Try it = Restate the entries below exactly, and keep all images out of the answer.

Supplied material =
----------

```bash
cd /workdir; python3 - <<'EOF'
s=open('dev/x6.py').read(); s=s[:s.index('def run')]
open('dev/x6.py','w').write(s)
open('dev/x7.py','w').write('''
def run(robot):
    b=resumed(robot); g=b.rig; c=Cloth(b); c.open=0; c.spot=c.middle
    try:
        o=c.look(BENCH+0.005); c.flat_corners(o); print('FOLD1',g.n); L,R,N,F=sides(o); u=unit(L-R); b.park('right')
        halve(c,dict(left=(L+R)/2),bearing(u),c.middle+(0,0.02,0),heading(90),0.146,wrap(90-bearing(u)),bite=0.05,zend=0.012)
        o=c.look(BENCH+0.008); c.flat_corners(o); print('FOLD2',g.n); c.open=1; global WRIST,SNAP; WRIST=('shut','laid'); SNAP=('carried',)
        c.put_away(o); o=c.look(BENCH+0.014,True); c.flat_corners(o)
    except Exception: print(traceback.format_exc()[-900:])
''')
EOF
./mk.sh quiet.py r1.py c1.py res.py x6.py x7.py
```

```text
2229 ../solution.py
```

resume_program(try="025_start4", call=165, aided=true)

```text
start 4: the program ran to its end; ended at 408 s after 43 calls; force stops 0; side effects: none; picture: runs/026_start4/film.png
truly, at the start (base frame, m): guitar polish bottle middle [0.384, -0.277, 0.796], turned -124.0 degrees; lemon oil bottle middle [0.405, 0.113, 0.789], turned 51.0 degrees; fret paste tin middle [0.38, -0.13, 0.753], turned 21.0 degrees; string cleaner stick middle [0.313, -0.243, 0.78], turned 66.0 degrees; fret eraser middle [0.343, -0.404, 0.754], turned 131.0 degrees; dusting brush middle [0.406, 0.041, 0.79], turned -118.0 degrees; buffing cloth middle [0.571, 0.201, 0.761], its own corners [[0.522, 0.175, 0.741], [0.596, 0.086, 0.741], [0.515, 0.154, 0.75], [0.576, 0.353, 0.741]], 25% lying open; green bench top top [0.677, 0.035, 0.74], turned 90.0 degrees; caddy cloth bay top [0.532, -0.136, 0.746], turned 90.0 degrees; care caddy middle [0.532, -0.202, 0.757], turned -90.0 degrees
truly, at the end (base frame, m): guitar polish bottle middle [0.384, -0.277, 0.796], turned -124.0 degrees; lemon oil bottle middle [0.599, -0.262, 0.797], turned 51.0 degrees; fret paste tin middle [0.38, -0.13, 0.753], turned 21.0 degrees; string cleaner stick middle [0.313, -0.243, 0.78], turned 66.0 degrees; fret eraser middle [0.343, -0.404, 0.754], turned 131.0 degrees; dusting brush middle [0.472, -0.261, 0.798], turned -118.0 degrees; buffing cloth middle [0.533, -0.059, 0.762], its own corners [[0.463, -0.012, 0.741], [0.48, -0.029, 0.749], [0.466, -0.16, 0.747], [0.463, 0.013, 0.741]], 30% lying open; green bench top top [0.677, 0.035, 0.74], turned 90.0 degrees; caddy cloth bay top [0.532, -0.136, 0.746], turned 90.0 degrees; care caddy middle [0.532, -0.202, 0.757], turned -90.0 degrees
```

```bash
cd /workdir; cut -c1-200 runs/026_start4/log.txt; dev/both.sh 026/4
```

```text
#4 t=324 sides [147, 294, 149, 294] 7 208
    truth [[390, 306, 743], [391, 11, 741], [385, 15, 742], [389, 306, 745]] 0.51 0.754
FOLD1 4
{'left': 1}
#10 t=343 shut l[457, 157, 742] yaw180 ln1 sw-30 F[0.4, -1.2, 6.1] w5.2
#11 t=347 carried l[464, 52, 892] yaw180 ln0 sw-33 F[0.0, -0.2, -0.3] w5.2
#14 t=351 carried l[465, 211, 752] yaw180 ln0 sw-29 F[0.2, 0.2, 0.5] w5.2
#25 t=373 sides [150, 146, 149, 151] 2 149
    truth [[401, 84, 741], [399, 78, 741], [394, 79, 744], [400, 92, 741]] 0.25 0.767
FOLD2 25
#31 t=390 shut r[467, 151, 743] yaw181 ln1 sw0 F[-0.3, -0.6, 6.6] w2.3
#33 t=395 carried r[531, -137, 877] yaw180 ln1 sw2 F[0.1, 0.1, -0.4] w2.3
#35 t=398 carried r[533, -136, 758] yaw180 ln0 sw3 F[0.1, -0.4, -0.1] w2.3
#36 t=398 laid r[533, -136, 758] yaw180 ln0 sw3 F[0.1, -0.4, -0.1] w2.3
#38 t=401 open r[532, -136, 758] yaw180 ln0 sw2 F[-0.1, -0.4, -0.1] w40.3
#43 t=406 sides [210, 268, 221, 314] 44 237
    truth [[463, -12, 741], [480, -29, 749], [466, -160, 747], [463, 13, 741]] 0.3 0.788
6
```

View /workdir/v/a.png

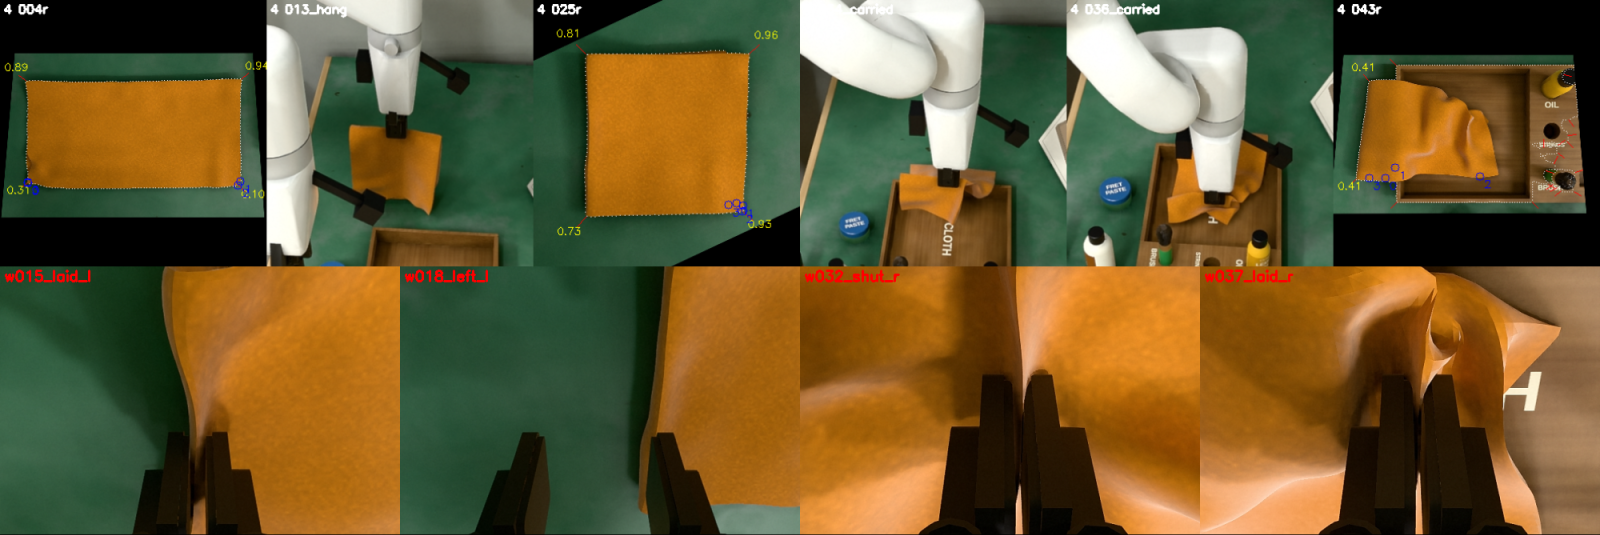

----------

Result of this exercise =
```bash
cd /workdir; python3 - <<'EOF'
s=open('dev/x6.py').read(); s=s[:s.index('def run')]
open('dev/x6.py','w').write(s)
open('dev/x7.py','w').write('''
def run(robot):
    b=resumed(robot); g=b.rig; c=Cloth(b); c.open=0; c.spot=c.middle
    try:
        o=c.look(BENCH+0.005); c.flat_corners(o); print('FOLD1',g.n); L,R,N,F=sides(o); u=unit(L-R); b.park('right')
        halve(c,dict(left=(L+R)/2),bearing(u),c.middle+(0,0.02,0),heading(90),0.146,wrap(90-bearing(u)),bite=0.05,zend=0.012)
        o=c.look(BENCH+0.008); c.flat_corners(o); print('FOLD2',g.n); c.open=1; global WRIST,SNAP; WRIST=('shut','laid'); SNAP=('carried',)
        c.put_away(o); o=c.look(BENCH+0.014,True); c.flat_corners(o)
    except Exception: print(traceback.format_exc()[-900:])
''')
EOF
./mk.sh quiet.py r1.py c1.py res.py x6.py x7.py
```

```text
2229 ../solution.py
```

resume_program(try="025_start4", call=165, aided=true)

```text
start 4: the program ran to its end; ended at 408 s after 43 calls; force stops 0; side effects: none; picture: runs/026_start4/film.png
truly, at the start (base frame, m): guitar polish bottle middle [0.384, -0.277, 0.796], turned -124.0 degrees; lemon oil bottle middle [0.405, 0.113, 0.789], turned 51.0 degrees; fret paste tin middle [0.38, -0.13, 0.753], turned 21.0 degrees; string cleaner stick middle [0.313, -0.243, 0.78], turned 66.0 degrees; fret eraser middle [0.343, -0.404, 0.754], turned 131.0 degrees; dusting brush middle [0.406, 0.041, 0.79], turned -118.0 degrees; buffing cloth middle [0.571, 0.201, 0.761], its own corners [[0.522, 0.175, 0.741], [0.596, 0.086, 0.741], [0.515, 0.154, 0.75], [0.576, 0.353, 0.741]], 25% lying open; green bench top top [0.677, 0.035, 0.74], turned 90.0 degrees; caddy cloth bay top [0.532, -0.136, 0.746], turned 90.0 degrees; care caddy middle [0.532, -0.202, 0.757], turned -90.0 degrees
truly, at the end (base frame, m): guitar polish bottle middle [0.384, -0.277, 0.796], turned -124.0 degrees; lemon oil bottle middle [0.599, -0.262, 0.797], turned 51.0 degrees; fret paste tin middle [0.38, -0.13, 0.753], turned 21.0 degrees; string cleaner stick middle [0.313, -0.243, 0.78], turned 66.0 degrees; fret eraser middle [0.343, -0.404, 0.754], turned 131.0 degrees; dusting brush middle [0.472, -0.261, 0.798], turned -118.0 degrees; buffing cloth middle [0.533, -0.059, 0.762], its own corners [[0.463, -0.012, 0.741], [0.48, -0.029, 0.749], [0.466, -0.16, 0.747], [0.463, 0.013, 0.741]], 30% lying open; green bench top top [0.677, 0.035, 0.74], turned 90.0 degrees; caddy cloth bay top [0.532, -0.136, 0.746], turned 90.0 degrees; care caddy middle [0.532, -0.202, 0.757], turned -90.0 degrees
```

```bash
cd /workdir; cut -c1-200 runs/026_start4/log.txt; dev/both.sh 026/4
```

```text
#4 t=324 sides [147, 294, 149, 294] 7 208
    truth [[390, 306, 743], [391, 11, 741], [385, 15, 742], [389, 306, 745]] 0.51 0.754
FOLD1 4
{'left': 1}
#10 t=343 shut l[457, 157, 742] yaw180 ln1 sw-30 F[0.4, -1.2, 6.1] w5.2
#11 t=347 carried l[464, 52, 892] yaw180 ln0 sw-33 F[0.0, -0.2, -0.3] w5.2
#14 t=351 carried l[465, 211, 752] yaw180 ln0 sw-29 F[0.2, 0.2, 0.5] w5.2
#25 t=373 sides [150, 146, 149, 151] 2 149
    truth [[401, 84, 741], [399, 78, 741], [394, 79, 744], [400, 92, 741]] 0.25 0.767
FOLD2 25
#31 t=390 shut r[467, 151, 743] yaw181 ln1 sw0 F[-0.3, -0.6, 6.6] w2.3
#33 t=395 carried r[531, -137, 877] yaw180 ln1 sw2 F[0.1, 0.1, -0.4] w2.3
#35 t=398 carried r[533, -136, 758] yaw180 ln0 sw3 F[0.1, -0.4, -0.1] w2.3
#36 t=398 laid r[533, -136, 758] yaw180 ln0 sw3 F[0.1, -0.4, -0.1] w2.3
#38 t=401 open r[532, -136, 758] yaw180 ln0 sw2 F[-0.1, -0.4, -0.1] w40.3
#43 t=406 sides [210, 268, 221, 314] 44 237
    truth [[463, -12, 741], [480, -29, 749], [466, -160, 747], [463, 13, 741]] 0.3 0.788
6
```

View /workdir/v/a.png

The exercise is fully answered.